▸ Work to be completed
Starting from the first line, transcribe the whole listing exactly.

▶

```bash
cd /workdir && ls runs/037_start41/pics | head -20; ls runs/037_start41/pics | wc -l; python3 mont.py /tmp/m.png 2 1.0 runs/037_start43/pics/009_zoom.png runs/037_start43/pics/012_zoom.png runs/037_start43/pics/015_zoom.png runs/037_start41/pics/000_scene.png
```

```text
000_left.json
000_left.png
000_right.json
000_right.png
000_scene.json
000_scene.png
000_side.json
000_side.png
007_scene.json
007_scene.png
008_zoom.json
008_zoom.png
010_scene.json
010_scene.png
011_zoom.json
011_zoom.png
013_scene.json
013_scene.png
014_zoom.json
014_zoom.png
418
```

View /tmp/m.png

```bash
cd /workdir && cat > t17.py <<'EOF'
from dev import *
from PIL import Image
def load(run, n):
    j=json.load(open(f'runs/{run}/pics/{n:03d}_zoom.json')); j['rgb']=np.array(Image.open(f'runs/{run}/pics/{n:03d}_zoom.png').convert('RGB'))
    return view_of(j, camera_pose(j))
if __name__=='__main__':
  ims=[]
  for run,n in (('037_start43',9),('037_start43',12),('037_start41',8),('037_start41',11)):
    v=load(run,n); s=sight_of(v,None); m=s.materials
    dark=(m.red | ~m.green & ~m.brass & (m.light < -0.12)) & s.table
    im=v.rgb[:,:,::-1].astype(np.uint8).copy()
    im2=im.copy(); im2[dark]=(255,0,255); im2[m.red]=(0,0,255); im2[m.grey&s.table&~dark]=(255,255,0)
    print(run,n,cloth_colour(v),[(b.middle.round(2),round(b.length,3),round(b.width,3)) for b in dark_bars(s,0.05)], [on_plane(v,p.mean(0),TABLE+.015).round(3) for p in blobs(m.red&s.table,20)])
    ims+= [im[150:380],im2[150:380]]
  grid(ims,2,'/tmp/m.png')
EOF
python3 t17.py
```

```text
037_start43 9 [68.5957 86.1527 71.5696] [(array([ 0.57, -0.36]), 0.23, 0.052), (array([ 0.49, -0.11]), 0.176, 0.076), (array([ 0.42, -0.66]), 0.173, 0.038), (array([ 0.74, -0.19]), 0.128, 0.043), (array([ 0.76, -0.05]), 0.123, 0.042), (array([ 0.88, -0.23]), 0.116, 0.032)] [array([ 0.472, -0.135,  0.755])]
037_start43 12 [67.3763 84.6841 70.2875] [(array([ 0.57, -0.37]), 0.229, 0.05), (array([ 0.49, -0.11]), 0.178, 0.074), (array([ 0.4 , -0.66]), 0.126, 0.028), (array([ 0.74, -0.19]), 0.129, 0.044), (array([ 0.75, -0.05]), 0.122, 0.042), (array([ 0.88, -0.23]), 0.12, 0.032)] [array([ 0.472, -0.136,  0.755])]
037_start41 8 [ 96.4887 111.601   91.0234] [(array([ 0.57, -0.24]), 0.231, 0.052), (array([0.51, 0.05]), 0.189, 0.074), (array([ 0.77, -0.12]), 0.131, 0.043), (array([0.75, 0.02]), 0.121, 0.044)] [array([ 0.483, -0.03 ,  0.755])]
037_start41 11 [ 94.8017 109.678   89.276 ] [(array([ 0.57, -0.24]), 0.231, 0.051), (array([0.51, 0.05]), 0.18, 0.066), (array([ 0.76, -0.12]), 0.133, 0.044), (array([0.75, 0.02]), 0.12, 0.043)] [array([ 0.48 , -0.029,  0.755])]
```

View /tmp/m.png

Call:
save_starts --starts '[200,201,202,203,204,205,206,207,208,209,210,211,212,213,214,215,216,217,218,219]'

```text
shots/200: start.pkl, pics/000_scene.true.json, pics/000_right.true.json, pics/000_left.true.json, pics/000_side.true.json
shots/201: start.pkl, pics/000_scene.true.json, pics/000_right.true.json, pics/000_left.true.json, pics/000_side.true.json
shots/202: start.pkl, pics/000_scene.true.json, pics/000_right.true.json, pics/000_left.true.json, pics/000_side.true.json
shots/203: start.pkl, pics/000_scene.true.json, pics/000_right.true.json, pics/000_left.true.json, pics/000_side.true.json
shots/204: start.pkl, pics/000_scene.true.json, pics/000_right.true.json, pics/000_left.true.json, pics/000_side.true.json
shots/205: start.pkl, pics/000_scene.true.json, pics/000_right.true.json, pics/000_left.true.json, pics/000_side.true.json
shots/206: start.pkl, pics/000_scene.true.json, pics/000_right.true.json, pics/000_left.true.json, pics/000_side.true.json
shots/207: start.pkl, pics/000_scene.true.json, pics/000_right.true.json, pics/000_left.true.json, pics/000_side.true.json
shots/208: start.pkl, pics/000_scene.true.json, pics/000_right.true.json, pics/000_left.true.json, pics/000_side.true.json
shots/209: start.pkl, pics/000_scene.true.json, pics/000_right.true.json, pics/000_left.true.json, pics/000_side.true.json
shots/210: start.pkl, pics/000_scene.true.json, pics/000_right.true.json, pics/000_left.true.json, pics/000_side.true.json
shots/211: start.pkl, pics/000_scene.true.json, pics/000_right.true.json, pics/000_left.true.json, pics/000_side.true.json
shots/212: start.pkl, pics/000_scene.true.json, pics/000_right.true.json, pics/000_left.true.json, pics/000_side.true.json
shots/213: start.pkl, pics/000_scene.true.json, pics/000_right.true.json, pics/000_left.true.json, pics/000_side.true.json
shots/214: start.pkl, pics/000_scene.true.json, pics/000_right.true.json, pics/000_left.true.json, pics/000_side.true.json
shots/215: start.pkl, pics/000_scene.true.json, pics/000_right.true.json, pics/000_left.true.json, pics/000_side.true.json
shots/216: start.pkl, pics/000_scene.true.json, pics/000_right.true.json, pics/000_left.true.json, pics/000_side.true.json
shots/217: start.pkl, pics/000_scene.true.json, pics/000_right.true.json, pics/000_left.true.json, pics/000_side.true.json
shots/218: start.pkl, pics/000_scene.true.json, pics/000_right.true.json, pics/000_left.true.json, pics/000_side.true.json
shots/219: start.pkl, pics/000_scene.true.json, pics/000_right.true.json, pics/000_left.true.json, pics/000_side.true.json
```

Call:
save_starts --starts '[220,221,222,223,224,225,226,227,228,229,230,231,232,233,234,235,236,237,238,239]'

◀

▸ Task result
```bash
cd /workdir && ls runs/037_start41/pics | head -20; ls runs/037_start41/pics | wc -l; python3 mont.py /tmp/m.png 2 1.0 runs/037_start43/pics/009_zoom.png runs/037_start43/pics/012_zoom.png runs/037_start43/pics/015_zoom.png runs/037_start41/pics/000_scene.png
```

```text
000_left.json
000_left.png
000_right.json
000_right.png
000_scene.json
000_scene.png
000_side.json
000_side.png
007_scene.json
007_scene.png
008_zoom.json
008_zoom.png
010_scene.json
010_scene.png
011_zoom.json
011_zoom.png
013_scene.json
013_scene.png
014_zoom.json
014_zoom.png
418
```

View /tmp/m.png

```bash
cd /workdir && cat > t17.py <<'EOF'
from dev import *
from PIL import Image
def load(run, n):
    j=json.load(open(f'runs/{run}/pics/{n:03d}_zoom.json')); j['rgb']=np.array(Image.open(f'runs/{run}/pics/{n:03d}_zoom.png').convert('RGB'))
    return view_of(j, camera_pose(j))
if __name__=='__main__':
  ims=[]
  for run,n in (('037_start43',9),('037_start43',12),('037_start41',8),('037_start41',11)):
    v=load(run,n); s=sight_of(v,None); m=s.materials
    dark=(m.red | ~m.green & ~m.brass & (m.light < -0.12)) & s.table
    im=v.rgb[:,:,::-1].astype(np.uint8).copy()
    im2=im.copy(); im2[dark]=(255,0,255); im2[m.red]=(0,0,255); im2[m.grey&s.table&~dark]=(255,255,0)
    print(run,n,cloth_colour(v),[(b.middle.round(2),round(b.length,3),round(b.width,3)) for b in dark_bars(s,0.05)], [on_plane(v,p.mean(0),TABLE+.015).round(3) for p in blobs(m.red&s.table,20)])
    ims+= [im[150:380],im2[150:380]]
  grid(ims,2,'/tmp/m.png')
EOF
python3 t17.py
```

```text
037_start43 9 [68.5957 86.1527 71.5696] [(array([ 0.57, -0.36]), 0.23, 0.052), (array([ 0.49, -0.11]), 0.176, 0.076), (array([ 0.42, -0.66]), 0.173, 0.038), (array([ 0.74, -0.19]), 0.128, 0.043), (array([ 0.76, -0.05]), 0.123, 0.042), (array([ 0.88, -0.23]), 0.116, 0.032)] [array([ 0.472, -0.135,  0.755])]
037_start43 12 [67.3763 84.6841 70.2875] [(array([ 0.57, -0.37]), 0.229, 0.05), (array([ 0.49, -0.11]), 0.178, 0.074), (array([ 0.4 , -0.66]), 0.126, 0.028), (array([ 0.74, -0.19]), 0.129, 0.044), (array([ 0.75, -0.05]), 0.122, 0.042), (array([ 0.88, -0.23]), 0.12, 0.032)] [array([ 0.472, -0.136,  0.755])]
037_start41 8 [ 96.4887 111.601   91.0234] [(array([ 0.57, -0.24]), 0.231, 0.052), (array([0.51, 0.05]), 0.189, 0.074), (array([ 0.77, -0.12]), 0.131, 0.043), (array([0.75, 0.02]), 0.121, 0.044)] [array([ 0.483, -0.03 ,  0.755])]
037_start41 11 [ 94.8017 109.678   89.276 ] [(array([ 0.57, -0.24]), 0.231, 0.051), (array([0.51, 0.05]), 0.18, 0.066), (array([ 0.76, -0.12]), 0.133, 0.044), (array([0.75, 0.02]), 0.12, 0.043)] [array([ 0.48 , -0.029,  0.755])]
```

View /tmp/m.png

Call:
save_starts --starts '[200,201,202,203,204,205,206,207,208,209,210,211,212,213,214,215,216,217,218,219]'

```text
shots/200: start.pkl, pics/000_scene.true.json, pics/000_right.true.json, pics/000_left.true.json, pics/000_side.true.json
shots/201: start.pkl, pics/000_scene.true.json, pics/000_right.true.json, pics/000_left.true.json, pics/000_side.true.json
shots/202: start.pkl, pics/000_scene.true.json, pics/000_right.true.json, pics/000_left.true.json, pics/000_side.true.json
shots/203: start.pkl, pics/000_scene.true.json, pics/000_right.true.json, pics/000_left.true.json, pics/000_side.true.json
shots/204: start.pkl, pics/000_scene.true.json, pics/000_right.true.json, pics/000_left.true.json, pics/000_side.true.json
shots/205: start.pkl, pics/000_scene.true.json, pics/000_right.true.json, pics/000_left.true.json, pics/000_side.true.json
shots/206: start.pkl, pics/000_scene.true.json, pics/000_right.true.json, pics/000_left.true.json, pics/000_side.true.json
shots/207: start.pkl, pics/000_scene.true.json, pics/000_right.true.json, pics/000_left.true.json, pics/000_side.true.json
shots/208: start.pkl, pics/000_scene.true.json, pics/000_right.true.json, pics/000_left.true.json, pics/000_side.true.json
shots/209: start.pkl, pics/000_scene.true.json, pics/000_right.true.json, pics/000_left.true.json, pics/000_side.true.json
shots/210: start.pkl, pics/000_scene.true.json, pics/000_right.true.json, pics/000_left.true.json, pics/000_side.true.json
shots/211: start.pkl, pics/000_scene.true.json, pics/000_right.true.json, pics/000_left.true.json, pics/000_side.true.json
shots/212: start.pkl, pics/000_scene.true.json, pics/000_right.true.json, pics/000_left.true.json, pics/000_side.true.json
shots/213: start.pkl, pics/000_scene.true.json, pics/000_right.true.json, pics/000_left.true.json, pics/000_side.true.json
shots/214: start.pkl, pics/000_scene.true.json, pics/000_right.true.json, pics/000_left.true.json, pics/000_side.true.json
shots/215: start.pkl, pics/000_scene.true.json, pics/000_right.true.json, pics/000_left.true.json, pics/000_side.true.json
shots/216: start.pkl, pics/000_scene.true.json, pics/000_right.true.json, pics/000_left.true.json, pics/000_side.true.json
shots/217: start.pkl, pics/000_scene.true.json, pics/000_right.true.json, pics/000_left.true.json, pics/000_side.true.json
shots/218: start.pkl, pics/000_scene.true.json, pics/000_right.true.json, pics/000_left.true.json, pics/000_side.true.json
shots/219: start.pkl, pics/000_scene.true.json, pics/000_right.true.json, pics/000_left.true.json, pics/000_side.true.json
```

Call:
save_starts --starts '[220,221,222,223,224,225,226,227,228,229,230,231,232,233,234,235,236,237,238,239]'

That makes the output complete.